Folha de S. Paulo
Presidente da República estava
informado de pesquisa da Prevent Senior e a propagou em defesa da cloroquina
A frase
de Bolsonaro que menos deveríamos esquecer, vê-se hoje, era o seu
programa de governo que nos parecia inexistente: "Tem que matar uns 30
mil".
Foi repetida e publicada várias vezes, e ainda assim
sucumbiu, talvez porque crua demais até para bolsonaristas.
Nas 600
mil mortes atribuídas ao coronavírus, o destino de algumas centenas
de milhares passa por Bolsonaro, sem por isso supor-se que estejam entre eles
os 30 mil visados e inidentificados por Bolsonaro. Destes, só temos uma ideia
pouco numerosa.
Sabe-se, porém, que quase a cada semana a CPI
da Covid deparou-se com as evidências de mortes em massa e
outras tantas iminentes. Com a causa comum de diferentes
ações de indução letal por Bolsonaro e seus agentes.
Nessa linha de pasmos, e já quando a visão
burocrática da vida fixa o encerramento da CPI, chega-lhe a denúncia de um
grupo de médicos e auxiliares sobre práticas
indutivas ainda encobertas.
A exposição simplória que lhe está dada, por equívoco quando não por conveniência comercial, está longe dos meios e fins escabrosos da trama denunciada.
Médicos a serviço de um dos grandes planos de saúde,
o Prevent Senior, acusam
os superiores de ordená-los a prescrever, nos casos de Covid-19, cloroquina e
outros três produtos da habitual indicação de Bolsonaro.
Os doentes assim tratados com medicação imprópria
seriam objetos de uma pesquisa de eficácia.
Bolsonaro estava informado da pesquisa e propagou-a
em defesa da cloroquina.
Mas as doenças e os resultados da medicação eram
adulterados no decorrer do diagnóstico, do falso tratamento e do resultado.
Entre outros males, dessa fraudulência resultaram ao menos sete mortes.
É um caso com várias faces de alta gravidade. Os pacientes
não eram voluntários, não estavam expostos aos riscos da pesquisa por
solidariedade humanitária. Buscavam tratamento para um mal e receberam
progressão do padecimento e maior risco de morte, até consumada.
São crimes monstruosos e simultâneos: a adoção
obrigatória de remédios com ineficácia cientificamente comprovada para a doença
constatada, a redução dos pacientes a cobaias sem conhecimento da pesquisa, e
as mortes que, nesses procedimentos próprios de pesquisas nazistas, foram
assassinatos conscientes.
Conscientes, com certeza, porque aceito o risco de
morte dos pacientes, com o tratamento cientificamente reprovado.
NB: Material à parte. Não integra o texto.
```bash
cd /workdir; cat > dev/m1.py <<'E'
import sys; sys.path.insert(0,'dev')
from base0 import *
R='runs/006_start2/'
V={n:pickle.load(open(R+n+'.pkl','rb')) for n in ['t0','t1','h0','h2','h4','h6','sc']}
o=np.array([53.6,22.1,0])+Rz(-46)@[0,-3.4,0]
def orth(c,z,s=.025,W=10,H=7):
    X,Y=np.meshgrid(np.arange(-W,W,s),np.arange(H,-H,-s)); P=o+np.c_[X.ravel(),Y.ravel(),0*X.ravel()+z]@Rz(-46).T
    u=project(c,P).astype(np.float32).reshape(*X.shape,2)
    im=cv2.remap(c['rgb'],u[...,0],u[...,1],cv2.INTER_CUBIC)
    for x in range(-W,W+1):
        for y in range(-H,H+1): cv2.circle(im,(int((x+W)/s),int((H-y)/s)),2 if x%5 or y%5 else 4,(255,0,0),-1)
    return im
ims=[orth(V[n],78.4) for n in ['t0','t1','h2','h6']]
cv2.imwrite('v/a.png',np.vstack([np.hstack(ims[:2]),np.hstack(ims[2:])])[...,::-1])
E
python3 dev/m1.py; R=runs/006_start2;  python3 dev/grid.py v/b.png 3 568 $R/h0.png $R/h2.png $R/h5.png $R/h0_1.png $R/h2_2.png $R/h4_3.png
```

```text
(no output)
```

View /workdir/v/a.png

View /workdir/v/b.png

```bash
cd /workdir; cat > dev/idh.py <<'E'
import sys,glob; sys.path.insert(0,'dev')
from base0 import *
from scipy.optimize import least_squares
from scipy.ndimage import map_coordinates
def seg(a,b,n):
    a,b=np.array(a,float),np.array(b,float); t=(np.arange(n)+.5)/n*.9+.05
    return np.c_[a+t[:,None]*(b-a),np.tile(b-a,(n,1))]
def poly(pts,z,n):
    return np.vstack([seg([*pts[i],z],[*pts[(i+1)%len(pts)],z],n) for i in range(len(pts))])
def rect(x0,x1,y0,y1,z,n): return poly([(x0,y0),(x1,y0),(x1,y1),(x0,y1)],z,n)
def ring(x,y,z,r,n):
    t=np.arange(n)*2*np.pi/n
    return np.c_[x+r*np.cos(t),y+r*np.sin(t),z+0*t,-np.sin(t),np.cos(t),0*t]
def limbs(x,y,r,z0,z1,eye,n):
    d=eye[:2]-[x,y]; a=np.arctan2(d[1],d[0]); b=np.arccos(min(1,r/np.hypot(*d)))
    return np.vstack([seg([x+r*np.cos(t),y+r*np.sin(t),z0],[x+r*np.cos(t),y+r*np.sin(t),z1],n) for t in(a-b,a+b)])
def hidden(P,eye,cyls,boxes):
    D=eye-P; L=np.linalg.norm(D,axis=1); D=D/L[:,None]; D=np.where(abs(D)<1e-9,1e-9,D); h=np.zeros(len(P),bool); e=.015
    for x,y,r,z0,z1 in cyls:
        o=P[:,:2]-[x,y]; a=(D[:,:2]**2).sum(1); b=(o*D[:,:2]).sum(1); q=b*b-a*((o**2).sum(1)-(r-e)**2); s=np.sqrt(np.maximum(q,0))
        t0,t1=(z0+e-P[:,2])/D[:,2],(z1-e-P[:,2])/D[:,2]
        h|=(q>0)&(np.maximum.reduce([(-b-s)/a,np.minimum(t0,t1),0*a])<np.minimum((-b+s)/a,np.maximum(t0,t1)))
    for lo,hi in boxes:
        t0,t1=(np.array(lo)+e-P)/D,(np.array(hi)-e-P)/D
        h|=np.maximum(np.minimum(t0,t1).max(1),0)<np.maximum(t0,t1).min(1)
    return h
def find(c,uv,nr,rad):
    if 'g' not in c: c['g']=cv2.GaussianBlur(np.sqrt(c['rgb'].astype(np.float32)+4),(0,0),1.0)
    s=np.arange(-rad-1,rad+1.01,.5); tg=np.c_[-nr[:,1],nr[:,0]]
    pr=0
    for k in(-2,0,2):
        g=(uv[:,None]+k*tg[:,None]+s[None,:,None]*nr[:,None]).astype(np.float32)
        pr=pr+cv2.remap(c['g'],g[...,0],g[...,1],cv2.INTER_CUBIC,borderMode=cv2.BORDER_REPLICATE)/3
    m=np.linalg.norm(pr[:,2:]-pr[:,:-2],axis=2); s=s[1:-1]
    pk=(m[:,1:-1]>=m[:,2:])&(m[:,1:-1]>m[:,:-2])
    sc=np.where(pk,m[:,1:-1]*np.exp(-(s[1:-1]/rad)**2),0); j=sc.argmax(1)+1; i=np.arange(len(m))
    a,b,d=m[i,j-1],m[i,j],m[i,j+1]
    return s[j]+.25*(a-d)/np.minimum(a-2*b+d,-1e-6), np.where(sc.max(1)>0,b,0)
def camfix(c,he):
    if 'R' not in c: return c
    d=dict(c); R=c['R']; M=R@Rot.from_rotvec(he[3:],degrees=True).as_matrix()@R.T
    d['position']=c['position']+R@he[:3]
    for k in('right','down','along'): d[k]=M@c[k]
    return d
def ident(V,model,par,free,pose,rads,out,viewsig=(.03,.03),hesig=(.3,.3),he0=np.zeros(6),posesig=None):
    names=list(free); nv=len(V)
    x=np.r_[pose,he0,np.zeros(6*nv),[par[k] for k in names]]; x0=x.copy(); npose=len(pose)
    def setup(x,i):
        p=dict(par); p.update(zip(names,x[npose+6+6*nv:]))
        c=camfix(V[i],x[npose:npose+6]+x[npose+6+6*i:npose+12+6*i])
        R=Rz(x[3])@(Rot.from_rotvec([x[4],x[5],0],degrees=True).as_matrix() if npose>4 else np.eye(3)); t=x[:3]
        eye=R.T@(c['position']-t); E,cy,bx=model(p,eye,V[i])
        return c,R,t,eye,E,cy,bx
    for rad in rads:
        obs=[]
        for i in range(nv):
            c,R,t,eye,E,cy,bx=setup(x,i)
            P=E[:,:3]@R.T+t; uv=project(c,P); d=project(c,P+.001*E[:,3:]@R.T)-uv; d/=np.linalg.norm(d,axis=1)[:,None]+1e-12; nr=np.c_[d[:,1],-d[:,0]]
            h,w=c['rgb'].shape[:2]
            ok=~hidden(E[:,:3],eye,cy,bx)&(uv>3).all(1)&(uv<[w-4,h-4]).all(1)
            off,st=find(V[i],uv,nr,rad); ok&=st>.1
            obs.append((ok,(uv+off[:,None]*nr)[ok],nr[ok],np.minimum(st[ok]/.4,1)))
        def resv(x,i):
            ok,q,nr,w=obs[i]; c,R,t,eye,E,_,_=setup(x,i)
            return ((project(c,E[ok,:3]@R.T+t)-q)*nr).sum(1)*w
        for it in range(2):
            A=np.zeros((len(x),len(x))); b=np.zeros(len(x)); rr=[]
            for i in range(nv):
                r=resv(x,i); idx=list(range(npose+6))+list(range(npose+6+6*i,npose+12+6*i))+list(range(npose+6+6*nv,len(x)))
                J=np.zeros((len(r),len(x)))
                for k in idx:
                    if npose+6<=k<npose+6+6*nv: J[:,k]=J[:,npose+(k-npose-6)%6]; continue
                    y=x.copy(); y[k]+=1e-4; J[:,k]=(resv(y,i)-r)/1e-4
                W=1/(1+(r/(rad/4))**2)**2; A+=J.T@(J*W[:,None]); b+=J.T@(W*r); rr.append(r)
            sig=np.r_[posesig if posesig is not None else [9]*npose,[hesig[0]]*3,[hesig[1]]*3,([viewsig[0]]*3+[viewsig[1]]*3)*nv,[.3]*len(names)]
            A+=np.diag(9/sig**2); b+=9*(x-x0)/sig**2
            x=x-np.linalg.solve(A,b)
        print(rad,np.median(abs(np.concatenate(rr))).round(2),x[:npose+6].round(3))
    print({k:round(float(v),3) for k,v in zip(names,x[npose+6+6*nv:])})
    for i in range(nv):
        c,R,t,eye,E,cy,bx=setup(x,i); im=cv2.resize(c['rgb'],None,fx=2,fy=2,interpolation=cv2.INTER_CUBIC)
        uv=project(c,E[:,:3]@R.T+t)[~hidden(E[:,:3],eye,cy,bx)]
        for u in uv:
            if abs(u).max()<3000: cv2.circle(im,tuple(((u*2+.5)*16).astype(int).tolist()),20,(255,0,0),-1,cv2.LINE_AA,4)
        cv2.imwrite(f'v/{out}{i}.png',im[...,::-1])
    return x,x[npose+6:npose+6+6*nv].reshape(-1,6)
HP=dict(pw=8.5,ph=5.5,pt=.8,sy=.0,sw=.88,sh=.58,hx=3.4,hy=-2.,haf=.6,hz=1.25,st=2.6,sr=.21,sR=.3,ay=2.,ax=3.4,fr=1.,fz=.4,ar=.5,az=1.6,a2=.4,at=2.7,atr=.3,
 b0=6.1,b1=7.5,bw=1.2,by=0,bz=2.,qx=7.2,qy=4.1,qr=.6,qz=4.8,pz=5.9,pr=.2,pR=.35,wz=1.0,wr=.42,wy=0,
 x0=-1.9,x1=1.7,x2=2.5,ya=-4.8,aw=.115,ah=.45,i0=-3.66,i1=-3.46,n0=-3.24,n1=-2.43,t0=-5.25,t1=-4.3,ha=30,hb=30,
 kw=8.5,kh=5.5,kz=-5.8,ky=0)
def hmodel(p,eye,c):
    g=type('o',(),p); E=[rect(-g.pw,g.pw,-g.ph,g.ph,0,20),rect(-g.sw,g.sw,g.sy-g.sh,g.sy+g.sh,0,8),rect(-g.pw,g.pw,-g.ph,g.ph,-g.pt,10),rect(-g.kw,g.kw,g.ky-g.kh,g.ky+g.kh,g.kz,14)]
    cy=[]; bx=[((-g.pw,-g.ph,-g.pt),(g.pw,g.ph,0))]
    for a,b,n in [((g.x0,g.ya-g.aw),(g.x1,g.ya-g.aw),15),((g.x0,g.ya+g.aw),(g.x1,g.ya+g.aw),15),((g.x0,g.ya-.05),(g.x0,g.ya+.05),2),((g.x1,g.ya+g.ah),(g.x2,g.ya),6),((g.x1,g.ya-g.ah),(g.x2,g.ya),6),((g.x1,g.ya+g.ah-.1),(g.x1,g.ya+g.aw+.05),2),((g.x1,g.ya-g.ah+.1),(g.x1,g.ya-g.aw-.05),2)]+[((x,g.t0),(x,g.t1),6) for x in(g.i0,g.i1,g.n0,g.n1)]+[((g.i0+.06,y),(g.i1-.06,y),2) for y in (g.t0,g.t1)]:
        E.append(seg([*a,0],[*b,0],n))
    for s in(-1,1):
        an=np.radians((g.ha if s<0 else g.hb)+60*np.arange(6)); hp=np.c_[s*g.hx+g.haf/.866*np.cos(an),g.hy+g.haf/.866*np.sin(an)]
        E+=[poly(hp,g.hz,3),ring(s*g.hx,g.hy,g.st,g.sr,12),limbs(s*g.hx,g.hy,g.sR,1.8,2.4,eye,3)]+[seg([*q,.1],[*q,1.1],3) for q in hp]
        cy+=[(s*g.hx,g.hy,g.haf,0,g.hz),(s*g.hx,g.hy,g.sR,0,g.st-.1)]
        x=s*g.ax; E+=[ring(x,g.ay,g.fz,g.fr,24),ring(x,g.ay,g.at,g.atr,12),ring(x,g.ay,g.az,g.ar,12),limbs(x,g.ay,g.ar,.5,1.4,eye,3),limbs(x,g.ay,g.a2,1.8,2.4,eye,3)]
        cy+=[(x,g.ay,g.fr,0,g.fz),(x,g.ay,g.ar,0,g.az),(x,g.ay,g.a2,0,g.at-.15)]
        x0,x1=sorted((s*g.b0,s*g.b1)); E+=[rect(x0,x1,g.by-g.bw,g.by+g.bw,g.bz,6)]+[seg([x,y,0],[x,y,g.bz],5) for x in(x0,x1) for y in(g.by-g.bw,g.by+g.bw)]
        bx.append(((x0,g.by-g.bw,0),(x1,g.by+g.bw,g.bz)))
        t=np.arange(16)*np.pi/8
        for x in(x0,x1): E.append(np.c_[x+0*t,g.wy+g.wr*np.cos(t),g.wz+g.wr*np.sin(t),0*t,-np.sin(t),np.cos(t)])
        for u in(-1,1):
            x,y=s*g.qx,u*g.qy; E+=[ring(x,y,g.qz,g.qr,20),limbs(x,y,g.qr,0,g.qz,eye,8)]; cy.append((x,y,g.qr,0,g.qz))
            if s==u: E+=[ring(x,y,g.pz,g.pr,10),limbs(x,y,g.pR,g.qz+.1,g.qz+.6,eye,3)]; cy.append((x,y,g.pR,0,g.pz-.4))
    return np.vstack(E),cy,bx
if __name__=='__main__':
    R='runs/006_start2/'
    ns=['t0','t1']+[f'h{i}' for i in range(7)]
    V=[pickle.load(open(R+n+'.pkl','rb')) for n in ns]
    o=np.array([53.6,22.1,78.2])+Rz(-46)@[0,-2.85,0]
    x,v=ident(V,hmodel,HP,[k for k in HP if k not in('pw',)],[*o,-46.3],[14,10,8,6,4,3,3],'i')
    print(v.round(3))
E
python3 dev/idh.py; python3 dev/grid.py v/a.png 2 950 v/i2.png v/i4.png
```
E porque,
ainda mais claro, ocorrida a primeira morte, ou as primeiras, o falso
tratamento continuou para proporcionar a fraudulência confirmatória da eficácia
propalada por Bolsonaro, no seu furor contra a vida.
Não se sabe quantos foram os mortos, de fato. Já por
definição, o que é fraude não é confiável. A empresa denunciada cumpre a praxe
e reclama de propósitos difamatórios dos denunciantes. A CPI já trabalha, no
entanto, até com gravações que determinam sigilo na pesquisa e brindam
Bolsonaro com útil citação.
Esse
e demais crimes que passam por Bolsonaro, relacionados à
pandemia, são do tempo da sua sensação de predomínio. Hoje, o êxito comprovado
da vacinação desmoraliza os jacarés de sua mente, seu apoio público evapora,
cai em derrotas sucessivas, Bolsonaro se esvai em sinais de desespero —visíveis
até na sua humilhante mansidão.
Contudo nada disso muda sua índole. Nem a ambição e
o seu projeto, exposto
ainda antes da candidatura presidencial: "Se um dia eu for
presidente, vou dar um golpe".
Recusar a aceitação do impeachment pelos crimes do
passado, como fazem Arthur Lira e seus recompensados paus-mandados do centrão,
na Câmara, é
abrir oportunidades a Bolsonaro e seus corruptos para mais
bolsonarismos do poder.
Nem mortes excluídas, seja por que modo e motivo
forem. Violência, inflação, custo de vida, desemprego: o país desce empurrado
para o desastre insondável.
O cidadão tem o direito de conhecer bem os
que impedem a primeira providência capaz de sustar a descida. E
os meios de comunicação têm o dever de proporcionar esse conhecimento cívico
aos cidadãos. Congressistas nas vantagens sem limite nem moral, eles são tão
responsáveis pelo havido e pelo que houver quanto Bolsonaro e seus
quadrilheiros.
FALADORES
Marcelo
Queiroga, ao adotar a ameaça à vida dos adolescentes: "O senhor
[Bolsonaro] tem conversado comigo sobre esse tema e fizemos uma revisão
detalhada no banco de dados do DataSus". Os médicos verdadeiros mudam
opiniões dos presidentes.
Fernando
Henrique: "É chegada a hora de um toque de alerta",
"o presidente tem arroubos que não condizem com o futuro
democrático".
Logo depois: "Ele não vai conseguir, nem creio
que ele tenha o objetivo de conseguir". Se não tem, toque de alerta para
quê? Defesa da democracia por quê? Por que precisamos estar "juntos em
defesa da liberdade"?
Gilmar
Mendes: "Temos de acreditar na boa-fé de Bolsonaro". E na
de quem emite tal recomendação?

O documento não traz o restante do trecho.